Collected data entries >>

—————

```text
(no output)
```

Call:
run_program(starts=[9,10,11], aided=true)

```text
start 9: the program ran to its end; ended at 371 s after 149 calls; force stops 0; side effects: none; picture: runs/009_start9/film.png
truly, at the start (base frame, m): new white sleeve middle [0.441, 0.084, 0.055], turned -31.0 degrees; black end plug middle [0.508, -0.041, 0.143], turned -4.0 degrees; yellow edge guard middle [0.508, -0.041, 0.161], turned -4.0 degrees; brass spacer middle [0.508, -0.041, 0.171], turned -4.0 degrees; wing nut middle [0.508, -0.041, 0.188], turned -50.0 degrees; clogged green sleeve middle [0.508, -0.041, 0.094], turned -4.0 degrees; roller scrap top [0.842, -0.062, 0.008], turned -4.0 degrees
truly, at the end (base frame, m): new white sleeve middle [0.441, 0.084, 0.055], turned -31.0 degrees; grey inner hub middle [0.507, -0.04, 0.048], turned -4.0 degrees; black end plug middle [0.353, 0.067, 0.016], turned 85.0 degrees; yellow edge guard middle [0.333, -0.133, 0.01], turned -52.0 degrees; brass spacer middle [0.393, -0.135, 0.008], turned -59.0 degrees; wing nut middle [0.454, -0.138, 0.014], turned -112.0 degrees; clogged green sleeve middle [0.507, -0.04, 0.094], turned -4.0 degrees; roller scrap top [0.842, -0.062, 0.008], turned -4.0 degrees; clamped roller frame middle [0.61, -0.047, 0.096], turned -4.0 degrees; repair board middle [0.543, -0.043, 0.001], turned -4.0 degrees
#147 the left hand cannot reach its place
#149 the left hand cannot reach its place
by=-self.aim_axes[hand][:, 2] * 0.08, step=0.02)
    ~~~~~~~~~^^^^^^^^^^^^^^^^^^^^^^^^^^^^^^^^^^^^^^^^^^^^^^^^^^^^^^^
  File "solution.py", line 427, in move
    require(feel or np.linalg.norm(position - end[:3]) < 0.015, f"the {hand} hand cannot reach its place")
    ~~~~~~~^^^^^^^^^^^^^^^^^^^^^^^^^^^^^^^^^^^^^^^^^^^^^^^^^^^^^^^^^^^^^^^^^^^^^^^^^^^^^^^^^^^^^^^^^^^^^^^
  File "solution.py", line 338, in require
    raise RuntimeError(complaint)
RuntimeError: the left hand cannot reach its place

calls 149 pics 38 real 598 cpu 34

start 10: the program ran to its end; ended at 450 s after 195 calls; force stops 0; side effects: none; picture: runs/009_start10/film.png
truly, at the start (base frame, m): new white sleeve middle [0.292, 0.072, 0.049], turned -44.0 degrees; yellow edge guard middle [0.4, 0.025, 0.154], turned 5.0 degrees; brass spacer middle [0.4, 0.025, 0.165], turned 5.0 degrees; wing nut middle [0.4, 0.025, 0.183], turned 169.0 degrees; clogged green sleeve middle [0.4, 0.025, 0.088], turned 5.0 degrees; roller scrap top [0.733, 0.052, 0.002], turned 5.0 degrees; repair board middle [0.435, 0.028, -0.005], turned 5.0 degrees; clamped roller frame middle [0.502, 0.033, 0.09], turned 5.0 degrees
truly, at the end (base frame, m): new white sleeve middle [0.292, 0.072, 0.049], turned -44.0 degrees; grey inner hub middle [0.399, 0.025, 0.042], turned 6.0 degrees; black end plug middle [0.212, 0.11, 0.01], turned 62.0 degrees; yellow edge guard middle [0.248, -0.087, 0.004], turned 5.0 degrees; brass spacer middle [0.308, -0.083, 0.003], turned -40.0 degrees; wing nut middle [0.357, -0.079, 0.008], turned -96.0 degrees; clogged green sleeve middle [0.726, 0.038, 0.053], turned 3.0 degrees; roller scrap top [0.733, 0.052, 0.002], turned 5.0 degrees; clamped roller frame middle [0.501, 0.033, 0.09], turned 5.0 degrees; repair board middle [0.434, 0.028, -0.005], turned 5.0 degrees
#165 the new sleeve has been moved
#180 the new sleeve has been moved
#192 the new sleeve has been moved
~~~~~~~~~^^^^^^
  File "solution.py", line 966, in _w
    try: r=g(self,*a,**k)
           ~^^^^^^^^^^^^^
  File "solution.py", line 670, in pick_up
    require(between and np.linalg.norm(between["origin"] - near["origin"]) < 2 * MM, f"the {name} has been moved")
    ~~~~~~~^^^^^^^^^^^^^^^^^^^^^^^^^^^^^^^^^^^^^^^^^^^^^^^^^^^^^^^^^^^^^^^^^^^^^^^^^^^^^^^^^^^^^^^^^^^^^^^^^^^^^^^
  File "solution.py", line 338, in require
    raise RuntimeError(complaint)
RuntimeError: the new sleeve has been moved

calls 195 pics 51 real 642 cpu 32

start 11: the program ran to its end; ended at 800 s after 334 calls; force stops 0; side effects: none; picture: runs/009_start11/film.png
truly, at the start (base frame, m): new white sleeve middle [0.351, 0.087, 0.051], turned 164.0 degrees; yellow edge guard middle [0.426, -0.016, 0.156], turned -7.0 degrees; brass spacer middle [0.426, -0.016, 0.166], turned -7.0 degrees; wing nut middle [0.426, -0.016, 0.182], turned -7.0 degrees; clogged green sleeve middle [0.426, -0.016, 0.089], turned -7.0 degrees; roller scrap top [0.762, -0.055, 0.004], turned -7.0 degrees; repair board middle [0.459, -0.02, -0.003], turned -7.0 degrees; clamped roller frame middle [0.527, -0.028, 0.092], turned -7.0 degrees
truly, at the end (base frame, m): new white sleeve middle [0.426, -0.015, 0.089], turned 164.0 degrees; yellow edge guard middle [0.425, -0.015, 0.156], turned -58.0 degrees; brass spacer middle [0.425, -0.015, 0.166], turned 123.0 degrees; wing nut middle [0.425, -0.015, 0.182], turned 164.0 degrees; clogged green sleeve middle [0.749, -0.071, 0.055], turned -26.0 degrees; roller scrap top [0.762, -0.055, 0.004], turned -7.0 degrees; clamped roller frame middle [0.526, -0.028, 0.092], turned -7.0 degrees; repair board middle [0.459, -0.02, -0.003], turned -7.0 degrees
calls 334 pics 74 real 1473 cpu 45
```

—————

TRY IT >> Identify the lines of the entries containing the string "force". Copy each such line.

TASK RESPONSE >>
start 9: the program ran to its end; ended at 371 s after 149 calls; force stops 0; side effects: none; picture: runs/009_start9/film.png
start 10: the program ran to its end; ended at 450 s after 195 calls; force stops 0; side effects: none; picture: runs/009_start10/film.png
start 11: the program ran to its end; ended at 800 s after 334 calls; force stops 0; side effects: none; picture: runs/009_start11/film.png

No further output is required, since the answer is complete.